Uno de sus principales consejos consiste en hacer una breve pausa antes de desbloquear el móvil y preguntarse: «¿qué voy a hacer exactamente?» «Ésta simple pregunta ayuda a interrumpir muchos comportamientos automáticos», explica. El objetivo no es reducir el uso del teléfono a toda costa, sino utilizarlo de forma más consciente.
La gratificación instantánea
La gratificación instantánea es un concepto psicológico que describe la tendencia de las personas a buscar recompensas o satisfacer sus necesidades de forma inmediata, en lugar de posponer esa satisfacción para obtener un beneficio mayor en el futuro. Si bien obtener una recompensa inmediata genera una sensación de bienestar en el momento, este hábito también puede acarrear efectos negativos con el paso del tiempo, razón por la cual los psicólogos destacan la importancia de encontrar un equilibrio entre disfrutar de recompensas a corto plazo y desarrollar la capacidad de planificar y esforzarse por objetivos cuyos beneficios llegan más adelante.
Para entender mejor el concepto de gratificación instantánea, es interesante conocer el experimento del malvavisco, dirigido por Walter Mischel. Realizado en la Universidad de Stanford durante la década de 1960, el estudio consistía en ofrecer a niños de entre cuatro y seis años una golosina. Podían comerla en ese mismo momento o esperar unos minutos para recibir una segunda, obteniendo así una recompensa mayor.
La investigación no sólo analizó la capacidad de los participantes para retrasar la gratificación, sino que también hizo un seguimiento de su evolución durante años. Los resultados mostraron que quienes fueron capaces de esperar tendían a desarrollar un mayor autocontrol y una mejor regulación emocional. Con el tiempo, estas habilidades se asociaron con un mejor rendimiento académico, una mayor estabilidad emocional y relaciones sociales más sólidas. Además, presentaban un menor riesgo de desarrollar adicciones y, en términos generales, obtenían mejores resultados tanto en el ámbito personal como en el profesional.

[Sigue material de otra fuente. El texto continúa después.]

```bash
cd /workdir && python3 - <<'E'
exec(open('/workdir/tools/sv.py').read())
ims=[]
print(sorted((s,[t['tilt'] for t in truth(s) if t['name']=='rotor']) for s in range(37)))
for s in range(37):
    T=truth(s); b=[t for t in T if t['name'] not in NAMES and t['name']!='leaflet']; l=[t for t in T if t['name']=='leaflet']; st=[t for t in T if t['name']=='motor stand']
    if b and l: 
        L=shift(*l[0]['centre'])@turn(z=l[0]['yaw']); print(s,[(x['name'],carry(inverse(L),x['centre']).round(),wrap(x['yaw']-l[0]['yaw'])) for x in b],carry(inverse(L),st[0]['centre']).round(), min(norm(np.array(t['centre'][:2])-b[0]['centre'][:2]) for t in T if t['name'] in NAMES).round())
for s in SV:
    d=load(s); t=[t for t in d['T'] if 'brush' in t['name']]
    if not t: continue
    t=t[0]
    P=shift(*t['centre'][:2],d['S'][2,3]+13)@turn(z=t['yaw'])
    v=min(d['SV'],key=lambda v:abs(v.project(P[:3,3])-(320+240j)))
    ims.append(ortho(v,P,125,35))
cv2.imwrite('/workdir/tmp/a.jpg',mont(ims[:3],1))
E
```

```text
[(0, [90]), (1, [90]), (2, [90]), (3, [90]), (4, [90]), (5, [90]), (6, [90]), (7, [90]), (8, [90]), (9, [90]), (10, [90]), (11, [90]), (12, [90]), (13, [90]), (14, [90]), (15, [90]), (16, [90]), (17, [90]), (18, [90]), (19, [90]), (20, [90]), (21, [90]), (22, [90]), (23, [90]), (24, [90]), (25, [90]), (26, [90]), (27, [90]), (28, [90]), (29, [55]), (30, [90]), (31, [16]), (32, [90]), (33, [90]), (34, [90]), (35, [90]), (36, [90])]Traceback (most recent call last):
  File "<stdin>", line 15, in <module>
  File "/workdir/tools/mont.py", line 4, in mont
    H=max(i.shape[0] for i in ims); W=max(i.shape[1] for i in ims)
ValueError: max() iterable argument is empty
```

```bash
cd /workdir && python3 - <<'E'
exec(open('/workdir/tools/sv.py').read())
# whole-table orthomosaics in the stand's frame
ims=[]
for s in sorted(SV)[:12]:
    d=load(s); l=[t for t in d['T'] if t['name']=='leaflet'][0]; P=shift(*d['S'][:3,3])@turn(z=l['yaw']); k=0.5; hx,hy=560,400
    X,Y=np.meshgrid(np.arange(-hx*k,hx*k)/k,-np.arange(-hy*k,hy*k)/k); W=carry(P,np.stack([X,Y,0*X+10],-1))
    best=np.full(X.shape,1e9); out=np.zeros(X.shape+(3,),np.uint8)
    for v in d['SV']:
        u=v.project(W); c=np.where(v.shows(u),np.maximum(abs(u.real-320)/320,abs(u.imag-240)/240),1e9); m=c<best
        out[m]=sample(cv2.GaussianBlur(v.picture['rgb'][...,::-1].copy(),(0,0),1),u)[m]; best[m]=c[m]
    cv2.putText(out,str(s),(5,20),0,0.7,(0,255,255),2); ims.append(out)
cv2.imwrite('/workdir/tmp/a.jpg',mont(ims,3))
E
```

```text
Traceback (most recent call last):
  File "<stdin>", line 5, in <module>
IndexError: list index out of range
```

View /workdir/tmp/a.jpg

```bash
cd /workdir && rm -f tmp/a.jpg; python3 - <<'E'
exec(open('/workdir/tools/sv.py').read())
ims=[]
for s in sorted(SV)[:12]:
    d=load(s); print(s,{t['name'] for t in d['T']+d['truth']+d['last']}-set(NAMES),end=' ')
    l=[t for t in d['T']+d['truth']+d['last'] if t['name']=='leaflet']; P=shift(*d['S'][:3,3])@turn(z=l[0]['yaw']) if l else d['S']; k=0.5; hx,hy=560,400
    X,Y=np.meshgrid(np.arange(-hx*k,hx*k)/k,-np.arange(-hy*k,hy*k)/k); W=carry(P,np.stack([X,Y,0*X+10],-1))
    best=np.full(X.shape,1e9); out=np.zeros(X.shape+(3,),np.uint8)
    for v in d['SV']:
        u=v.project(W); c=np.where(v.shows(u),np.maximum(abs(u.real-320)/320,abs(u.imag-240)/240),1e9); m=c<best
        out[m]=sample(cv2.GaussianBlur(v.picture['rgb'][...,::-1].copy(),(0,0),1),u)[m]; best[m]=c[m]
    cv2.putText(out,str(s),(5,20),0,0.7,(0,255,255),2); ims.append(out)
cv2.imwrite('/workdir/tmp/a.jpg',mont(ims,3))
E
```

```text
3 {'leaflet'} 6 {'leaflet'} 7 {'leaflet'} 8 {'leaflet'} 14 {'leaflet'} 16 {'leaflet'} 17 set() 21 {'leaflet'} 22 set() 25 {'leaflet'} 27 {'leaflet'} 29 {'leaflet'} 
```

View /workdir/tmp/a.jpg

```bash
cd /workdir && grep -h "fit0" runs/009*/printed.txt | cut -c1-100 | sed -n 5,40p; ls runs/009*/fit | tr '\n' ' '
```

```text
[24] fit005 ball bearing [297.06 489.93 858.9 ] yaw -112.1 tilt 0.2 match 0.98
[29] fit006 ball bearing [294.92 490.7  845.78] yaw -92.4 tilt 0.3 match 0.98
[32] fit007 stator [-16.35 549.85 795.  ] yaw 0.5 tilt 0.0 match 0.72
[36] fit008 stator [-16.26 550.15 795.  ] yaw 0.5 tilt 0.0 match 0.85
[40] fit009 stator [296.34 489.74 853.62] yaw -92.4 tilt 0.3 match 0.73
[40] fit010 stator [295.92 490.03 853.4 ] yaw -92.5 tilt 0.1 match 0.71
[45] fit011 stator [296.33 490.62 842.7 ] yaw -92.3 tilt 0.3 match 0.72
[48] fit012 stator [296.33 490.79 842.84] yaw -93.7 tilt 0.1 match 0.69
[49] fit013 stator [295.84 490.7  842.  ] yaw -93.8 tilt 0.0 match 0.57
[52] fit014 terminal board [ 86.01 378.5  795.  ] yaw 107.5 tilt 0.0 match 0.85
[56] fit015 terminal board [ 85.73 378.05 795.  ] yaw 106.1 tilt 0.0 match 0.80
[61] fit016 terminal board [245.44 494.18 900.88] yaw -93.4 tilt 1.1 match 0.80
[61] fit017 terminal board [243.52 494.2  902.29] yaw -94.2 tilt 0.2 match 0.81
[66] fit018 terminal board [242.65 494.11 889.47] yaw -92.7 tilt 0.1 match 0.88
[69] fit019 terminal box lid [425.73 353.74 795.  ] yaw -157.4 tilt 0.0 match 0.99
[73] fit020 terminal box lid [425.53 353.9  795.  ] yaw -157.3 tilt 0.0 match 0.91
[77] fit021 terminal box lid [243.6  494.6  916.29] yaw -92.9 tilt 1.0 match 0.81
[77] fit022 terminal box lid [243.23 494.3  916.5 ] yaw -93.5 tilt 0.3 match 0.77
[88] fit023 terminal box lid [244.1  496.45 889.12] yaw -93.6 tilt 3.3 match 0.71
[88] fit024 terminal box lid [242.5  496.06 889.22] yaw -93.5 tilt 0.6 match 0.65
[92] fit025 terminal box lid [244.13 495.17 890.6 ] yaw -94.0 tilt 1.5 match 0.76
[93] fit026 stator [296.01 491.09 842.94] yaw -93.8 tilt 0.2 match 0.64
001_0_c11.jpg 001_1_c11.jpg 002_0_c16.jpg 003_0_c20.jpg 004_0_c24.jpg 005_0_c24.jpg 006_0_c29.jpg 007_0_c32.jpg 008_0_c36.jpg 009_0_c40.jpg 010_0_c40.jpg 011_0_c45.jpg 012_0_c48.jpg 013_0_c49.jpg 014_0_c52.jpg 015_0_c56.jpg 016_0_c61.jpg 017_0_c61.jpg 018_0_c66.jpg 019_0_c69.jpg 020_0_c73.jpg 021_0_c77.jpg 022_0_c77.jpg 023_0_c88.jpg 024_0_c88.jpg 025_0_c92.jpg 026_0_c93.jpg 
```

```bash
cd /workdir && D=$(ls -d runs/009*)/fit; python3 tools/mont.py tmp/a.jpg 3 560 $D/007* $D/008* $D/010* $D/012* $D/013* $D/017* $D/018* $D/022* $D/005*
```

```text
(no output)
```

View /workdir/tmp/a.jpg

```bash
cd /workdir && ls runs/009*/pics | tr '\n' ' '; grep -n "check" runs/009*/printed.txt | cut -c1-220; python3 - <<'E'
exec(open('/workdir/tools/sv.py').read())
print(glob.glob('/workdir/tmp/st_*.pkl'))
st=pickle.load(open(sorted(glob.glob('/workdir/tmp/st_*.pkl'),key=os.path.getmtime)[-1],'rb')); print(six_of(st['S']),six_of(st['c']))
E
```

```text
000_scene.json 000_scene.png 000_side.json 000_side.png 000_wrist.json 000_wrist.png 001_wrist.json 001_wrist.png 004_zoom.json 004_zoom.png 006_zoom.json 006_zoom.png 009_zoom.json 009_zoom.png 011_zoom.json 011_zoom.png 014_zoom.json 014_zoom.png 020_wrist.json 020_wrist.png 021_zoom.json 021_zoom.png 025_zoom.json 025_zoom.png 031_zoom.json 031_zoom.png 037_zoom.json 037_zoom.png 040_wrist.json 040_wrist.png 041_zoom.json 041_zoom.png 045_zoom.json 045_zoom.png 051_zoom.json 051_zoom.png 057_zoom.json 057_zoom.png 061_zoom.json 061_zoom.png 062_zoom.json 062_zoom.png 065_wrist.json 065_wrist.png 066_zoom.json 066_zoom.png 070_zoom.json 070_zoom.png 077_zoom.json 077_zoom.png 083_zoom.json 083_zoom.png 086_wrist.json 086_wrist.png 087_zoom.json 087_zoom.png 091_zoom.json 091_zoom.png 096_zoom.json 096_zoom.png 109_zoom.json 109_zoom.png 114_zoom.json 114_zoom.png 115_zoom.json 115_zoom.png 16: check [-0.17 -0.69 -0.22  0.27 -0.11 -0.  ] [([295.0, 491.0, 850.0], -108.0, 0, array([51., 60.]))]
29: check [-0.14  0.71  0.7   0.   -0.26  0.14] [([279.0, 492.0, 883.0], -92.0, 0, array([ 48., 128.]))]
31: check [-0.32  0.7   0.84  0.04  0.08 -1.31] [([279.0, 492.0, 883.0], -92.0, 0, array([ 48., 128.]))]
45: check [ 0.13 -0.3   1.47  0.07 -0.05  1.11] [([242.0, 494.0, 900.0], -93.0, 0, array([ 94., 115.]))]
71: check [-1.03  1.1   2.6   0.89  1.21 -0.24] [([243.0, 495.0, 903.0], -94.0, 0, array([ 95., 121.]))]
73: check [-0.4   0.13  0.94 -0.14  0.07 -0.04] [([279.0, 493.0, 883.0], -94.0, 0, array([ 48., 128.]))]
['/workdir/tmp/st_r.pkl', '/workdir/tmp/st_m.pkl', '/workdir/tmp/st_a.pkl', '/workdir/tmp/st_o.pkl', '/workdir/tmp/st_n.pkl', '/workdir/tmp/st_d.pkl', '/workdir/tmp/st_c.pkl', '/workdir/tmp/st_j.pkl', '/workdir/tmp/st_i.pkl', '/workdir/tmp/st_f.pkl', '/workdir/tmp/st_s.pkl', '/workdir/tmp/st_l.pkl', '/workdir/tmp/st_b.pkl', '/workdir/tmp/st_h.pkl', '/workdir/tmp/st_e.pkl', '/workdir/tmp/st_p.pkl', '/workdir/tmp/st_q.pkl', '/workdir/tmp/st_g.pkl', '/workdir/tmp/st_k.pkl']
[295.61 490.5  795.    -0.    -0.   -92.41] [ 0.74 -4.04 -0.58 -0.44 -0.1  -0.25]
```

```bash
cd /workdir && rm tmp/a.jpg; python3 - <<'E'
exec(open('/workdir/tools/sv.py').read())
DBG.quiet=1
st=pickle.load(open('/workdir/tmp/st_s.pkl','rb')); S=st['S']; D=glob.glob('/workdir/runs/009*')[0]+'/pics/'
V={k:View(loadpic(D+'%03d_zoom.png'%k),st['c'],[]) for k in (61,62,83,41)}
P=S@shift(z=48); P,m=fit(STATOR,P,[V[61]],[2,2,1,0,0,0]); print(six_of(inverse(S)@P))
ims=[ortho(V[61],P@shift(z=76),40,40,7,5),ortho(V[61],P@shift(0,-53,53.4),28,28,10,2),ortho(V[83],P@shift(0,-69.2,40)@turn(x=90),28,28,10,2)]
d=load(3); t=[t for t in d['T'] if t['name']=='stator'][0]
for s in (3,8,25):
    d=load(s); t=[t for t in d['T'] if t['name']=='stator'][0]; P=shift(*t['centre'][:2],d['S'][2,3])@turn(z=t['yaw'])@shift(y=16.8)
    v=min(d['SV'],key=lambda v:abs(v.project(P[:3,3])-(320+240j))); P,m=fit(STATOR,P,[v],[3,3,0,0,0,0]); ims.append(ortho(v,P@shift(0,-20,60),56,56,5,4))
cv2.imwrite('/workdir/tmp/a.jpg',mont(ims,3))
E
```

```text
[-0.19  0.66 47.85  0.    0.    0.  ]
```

Desde el punto de vista de la neurociencia, el autocontrol emocional está estrechamente vinculado al sistema de recompensa del cerebro, en el que la dopamina desempeña un papel fundamental. Cada vez que obtenemos una recompensa inmediata, el cerebro experimenta una sensación de bienestar que refuerza ese comportamiento y aumenta la tendencia a buscar nuevas gratificaciones a corto plazo. Cuando este mecanismo se activa repetidamente, puede dificultar el control de los impulsos y favorecer conductas como la procrastinación o la búsqueda constante de satisfacción.